Amadu Sulley, a Deputy Chairman of the Electoral Commission, is said to be engaged in a serious business of lobbying key figures in the Mahama-led National Democratic Congress government for ‘promotion’ to replace Dr. Kwadwo Afari-Gyan as the next boss of the EC.
Sources at the EC have hinted the New Statesman that Mr Sulley is being actively supported in the lobbying by Dr Afari-Gyan who is due to retire before the 2016 general elections.
“I can tell you the lobbying has reached an advanced stage, with the man talking to many influential people who matter most in the NDC government, and with the active support and recommendations from Dr Afari-Gyan. And he appears to be succeeding because the NDC is very comfortable working with him,” one of our sources said.
Amadu Sulley was appointed a Deputy Chairman of the EC on May 2, 2012, by the late President John Evans Atta Mills to replace David Kanga, who had proceeded on his compulsory retirement leave, gaining promotion from his previous position as Director of Research, Monitoring and Evaluation.

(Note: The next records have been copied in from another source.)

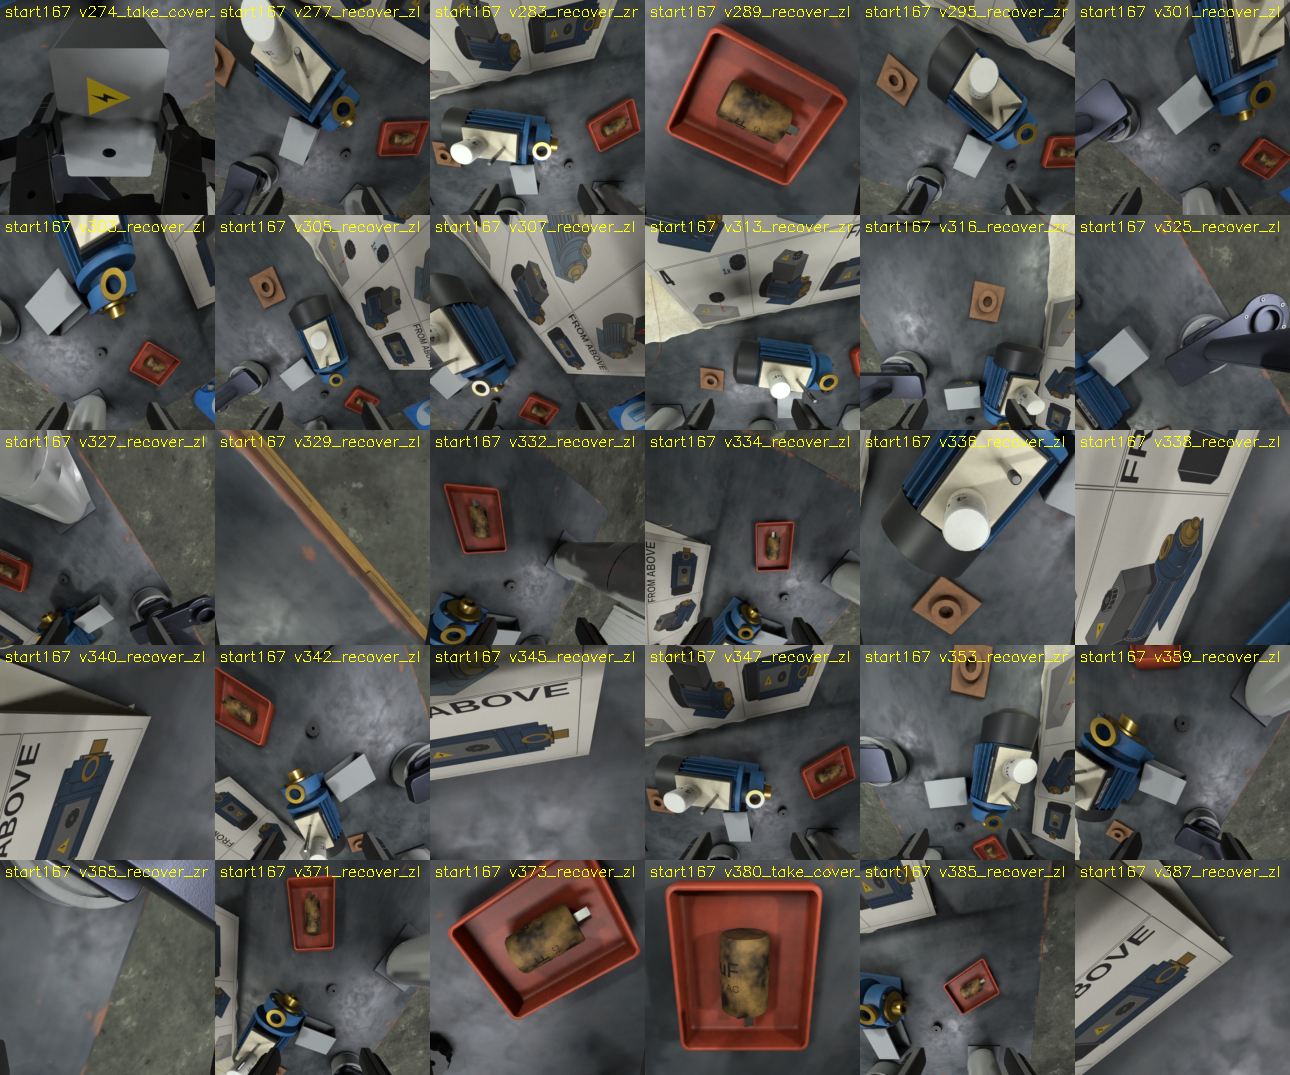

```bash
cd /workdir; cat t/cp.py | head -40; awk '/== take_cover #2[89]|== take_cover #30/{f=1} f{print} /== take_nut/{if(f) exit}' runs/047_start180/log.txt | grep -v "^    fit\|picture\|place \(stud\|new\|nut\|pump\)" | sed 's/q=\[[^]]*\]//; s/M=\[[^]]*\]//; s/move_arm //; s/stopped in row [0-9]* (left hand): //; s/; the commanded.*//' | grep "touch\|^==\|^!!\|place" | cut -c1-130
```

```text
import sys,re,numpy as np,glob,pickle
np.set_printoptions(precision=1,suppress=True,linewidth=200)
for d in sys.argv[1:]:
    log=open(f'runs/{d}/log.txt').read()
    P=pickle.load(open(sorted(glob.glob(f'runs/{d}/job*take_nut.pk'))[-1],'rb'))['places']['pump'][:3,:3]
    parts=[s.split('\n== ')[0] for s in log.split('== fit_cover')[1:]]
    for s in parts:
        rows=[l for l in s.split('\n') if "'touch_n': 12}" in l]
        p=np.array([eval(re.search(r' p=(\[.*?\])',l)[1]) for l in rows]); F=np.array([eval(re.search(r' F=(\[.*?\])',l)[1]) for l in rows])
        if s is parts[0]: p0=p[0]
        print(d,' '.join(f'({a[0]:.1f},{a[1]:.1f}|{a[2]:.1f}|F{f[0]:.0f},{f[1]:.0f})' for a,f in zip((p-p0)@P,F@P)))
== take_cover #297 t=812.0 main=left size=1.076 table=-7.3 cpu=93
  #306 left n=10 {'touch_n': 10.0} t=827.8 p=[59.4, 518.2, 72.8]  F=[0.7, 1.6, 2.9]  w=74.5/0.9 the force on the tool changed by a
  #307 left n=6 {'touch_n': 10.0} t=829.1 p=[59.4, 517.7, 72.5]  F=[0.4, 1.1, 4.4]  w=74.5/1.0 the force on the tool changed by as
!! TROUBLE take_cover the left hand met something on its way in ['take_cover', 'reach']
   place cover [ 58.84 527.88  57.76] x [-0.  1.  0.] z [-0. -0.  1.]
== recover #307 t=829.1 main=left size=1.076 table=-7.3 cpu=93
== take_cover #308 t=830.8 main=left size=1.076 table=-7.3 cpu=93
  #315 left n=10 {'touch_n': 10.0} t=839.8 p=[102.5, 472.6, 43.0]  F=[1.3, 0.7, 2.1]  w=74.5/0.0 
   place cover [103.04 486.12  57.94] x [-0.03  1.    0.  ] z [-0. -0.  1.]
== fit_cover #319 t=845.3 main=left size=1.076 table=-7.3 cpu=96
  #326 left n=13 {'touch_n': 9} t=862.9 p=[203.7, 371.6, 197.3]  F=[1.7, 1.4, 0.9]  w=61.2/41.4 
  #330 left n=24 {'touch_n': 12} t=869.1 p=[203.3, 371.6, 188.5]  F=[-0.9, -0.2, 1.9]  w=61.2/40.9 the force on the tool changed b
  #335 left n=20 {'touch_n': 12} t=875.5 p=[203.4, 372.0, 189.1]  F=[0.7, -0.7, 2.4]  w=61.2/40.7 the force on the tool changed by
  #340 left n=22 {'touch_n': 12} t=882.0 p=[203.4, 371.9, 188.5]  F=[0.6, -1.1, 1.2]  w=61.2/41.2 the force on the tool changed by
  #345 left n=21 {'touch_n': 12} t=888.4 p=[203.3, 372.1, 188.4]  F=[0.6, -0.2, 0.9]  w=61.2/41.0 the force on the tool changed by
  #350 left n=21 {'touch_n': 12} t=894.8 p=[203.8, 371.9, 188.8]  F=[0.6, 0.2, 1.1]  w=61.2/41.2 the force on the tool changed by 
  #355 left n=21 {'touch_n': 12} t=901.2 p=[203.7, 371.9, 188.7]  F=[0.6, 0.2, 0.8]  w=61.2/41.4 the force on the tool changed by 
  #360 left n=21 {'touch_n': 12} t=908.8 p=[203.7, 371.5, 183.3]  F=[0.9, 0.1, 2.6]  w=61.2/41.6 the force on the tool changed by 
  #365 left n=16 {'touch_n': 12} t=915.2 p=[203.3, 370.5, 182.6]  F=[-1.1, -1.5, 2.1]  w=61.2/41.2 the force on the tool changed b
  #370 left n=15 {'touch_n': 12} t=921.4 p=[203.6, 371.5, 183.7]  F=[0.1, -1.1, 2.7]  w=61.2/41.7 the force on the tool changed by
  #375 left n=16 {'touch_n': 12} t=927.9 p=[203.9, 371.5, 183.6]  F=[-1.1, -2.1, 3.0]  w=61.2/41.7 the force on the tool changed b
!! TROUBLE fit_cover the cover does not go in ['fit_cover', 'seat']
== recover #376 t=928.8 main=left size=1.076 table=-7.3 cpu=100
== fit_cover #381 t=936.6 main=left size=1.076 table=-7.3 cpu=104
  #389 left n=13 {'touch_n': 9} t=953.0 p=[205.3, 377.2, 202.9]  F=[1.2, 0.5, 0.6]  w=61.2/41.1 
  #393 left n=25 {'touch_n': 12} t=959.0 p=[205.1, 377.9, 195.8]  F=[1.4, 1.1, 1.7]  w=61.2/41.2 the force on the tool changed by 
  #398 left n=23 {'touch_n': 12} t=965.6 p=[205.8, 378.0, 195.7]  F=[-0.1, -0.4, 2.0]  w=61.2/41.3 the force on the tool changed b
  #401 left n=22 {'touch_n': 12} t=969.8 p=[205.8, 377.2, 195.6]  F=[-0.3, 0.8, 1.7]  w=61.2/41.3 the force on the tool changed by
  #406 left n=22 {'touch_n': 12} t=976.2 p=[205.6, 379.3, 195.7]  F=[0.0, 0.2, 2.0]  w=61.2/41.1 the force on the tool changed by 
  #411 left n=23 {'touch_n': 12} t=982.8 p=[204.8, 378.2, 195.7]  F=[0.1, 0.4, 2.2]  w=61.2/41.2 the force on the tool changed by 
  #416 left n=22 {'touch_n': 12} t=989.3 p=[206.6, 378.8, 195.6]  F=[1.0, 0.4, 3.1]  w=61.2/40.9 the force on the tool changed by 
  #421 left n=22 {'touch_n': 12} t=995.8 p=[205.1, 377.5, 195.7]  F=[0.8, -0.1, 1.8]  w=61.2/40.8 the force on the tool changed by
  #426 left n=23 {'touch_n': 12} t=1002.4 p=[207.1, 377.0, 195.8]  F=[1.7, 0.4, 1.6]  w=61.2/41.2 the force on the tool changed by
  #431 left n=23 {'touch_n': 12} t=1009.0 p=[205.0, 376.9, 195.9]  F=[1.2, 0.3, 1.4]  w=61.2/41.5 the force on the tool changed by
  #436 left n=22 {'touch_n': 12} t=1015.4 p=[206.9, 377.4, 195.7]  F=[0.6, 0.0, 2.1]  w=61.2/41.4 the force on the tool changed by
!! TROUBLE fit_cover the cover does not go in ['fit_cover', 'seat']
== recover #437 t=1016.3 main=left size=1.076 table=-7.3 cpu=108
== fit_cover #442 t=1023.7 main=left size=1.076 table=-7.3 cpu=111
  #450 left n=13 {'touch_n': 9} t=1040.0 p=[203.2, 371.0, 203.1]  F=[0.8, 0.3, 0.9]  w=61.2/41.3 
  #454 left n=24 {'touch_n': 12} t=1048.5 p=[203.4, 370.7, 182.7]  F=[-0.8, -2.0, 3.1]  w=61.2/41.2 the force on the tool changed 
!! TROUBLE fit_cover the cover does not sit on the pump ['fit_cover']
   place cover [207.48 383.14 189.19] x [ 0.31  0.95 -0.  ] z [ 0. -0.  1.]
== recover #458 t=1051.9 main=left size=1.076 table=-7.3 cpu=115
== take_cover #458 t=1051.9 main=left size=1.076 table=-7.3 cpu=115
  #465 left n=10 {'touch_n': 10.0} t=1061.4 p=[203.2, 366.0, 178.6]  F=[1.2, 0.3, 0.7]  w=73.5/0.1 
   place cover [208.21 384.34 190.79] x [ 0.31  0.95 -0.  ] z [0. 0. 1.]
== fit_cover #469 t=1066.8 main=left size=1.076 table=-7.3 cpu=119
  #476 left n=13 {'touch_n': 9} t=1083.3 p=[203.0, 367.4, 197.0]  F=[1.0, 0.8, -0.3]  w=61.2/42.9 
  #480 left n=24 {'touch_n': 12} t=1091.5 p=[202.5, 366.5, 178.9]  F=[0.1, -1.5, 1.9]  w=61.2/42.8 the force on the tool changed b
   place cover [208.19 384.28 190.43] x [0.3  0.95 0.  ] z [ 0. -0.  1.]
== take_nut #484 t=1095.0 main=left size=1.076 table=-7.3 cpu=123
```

Before then, he had been the Brong-Ahafo Regional Director of the commission.
The promotion came after he had been accused by the opposition New Patriotic Party of being in bed with the NDC, following revelations that he had been part of a top secret strategic retreat organised for very senior members of the NDC at Shai Hills to allegedly plan how to manipulate the 2012 electoral process to their party’s advantage.
Amadu Sulley addressed the NDC strategists, including Totobi Quakye, Kofi Portuphy, Aseidu Nketia, Akrasi Sarpong, Abaka Quansah and Yaw Boateng on ‘Electoral Process; Biometric Registration; Bio-Exhibition’, where he demonstrated how the entire exercise works.
This was at the time the EC had refused persistent calls from the opposition parties to call an IPAC meeting to deliberate on pertinent issues relating to the biometric registration process.
Meanwhile, insiders and IT experts at the EC have raised questions about the integrity of the 2012 voters register and have stressed the need for an ‘independent’ body other than STL, the company that carried out the registration exercise, to be contracted “to clean the faulty register.”
The call comes at a time the EC is preparing to start the process of updating the voters register in April and May, ahead of the District Assembly elections.
According to our sources at the EC, the basic idea behind the biometric registration is to avoid double or multiple registrations, and that is crucial to the integrity of a biometric register is the process of de-duplication, where the captured data is screened to discover and delete double entry of biometric data of individual voters.
However, during the 2012 presidential election petition hearing at the Supreme Court, the EC boss, Dr Afari-Gyan, agreed to several cases of multiple registrations in the voters register when he was confronted with hard evidence in the witness boss.
“This is not a small matter and should not be taken lightly. STL & EC used a sub-standard Automated Fingerprint Identification System. Any good AFIS should have thrown out those multiple registrations, pending de-duplication, which is the process of deciding what to do with the multiple registrations the system has detected. The fact that these names remained on the register and were used in the 2012 election is abundant proof that the STL AFIS is a bogus system. No serious electoral organization can depend on such an AFIS system. If STL claim that their AFIS now works perfectly, then we should be asking why the AFIS stopped working perfectly before the 2012 election,” a worried IT expert at the EC said.
On the way forward, our source said the EC should be made to buy a new and better AFIS, adding: “And in the event of de-duplication process, representatives of all political parties must be present such that if the system detects multiple registrations, they will observe and take appropriate steps to address such incidents.”
The source gave an alternative arrangement: “Or the EC should lease or rent a better AFIS from a third party firm for a period of time. This AFIS will be used to de-duplicate the existing BVR. Under no circumstance should Ghana allow the STL AFIS to be re-used. Even if political parties are assured of its new found efficacy, they must reject it. It will fail again. If it failed to reject multiple voter registrations for the 2012 election, it will fail for the 2016 election. Ghanaians and the Ghana EC must reject mediocrity.”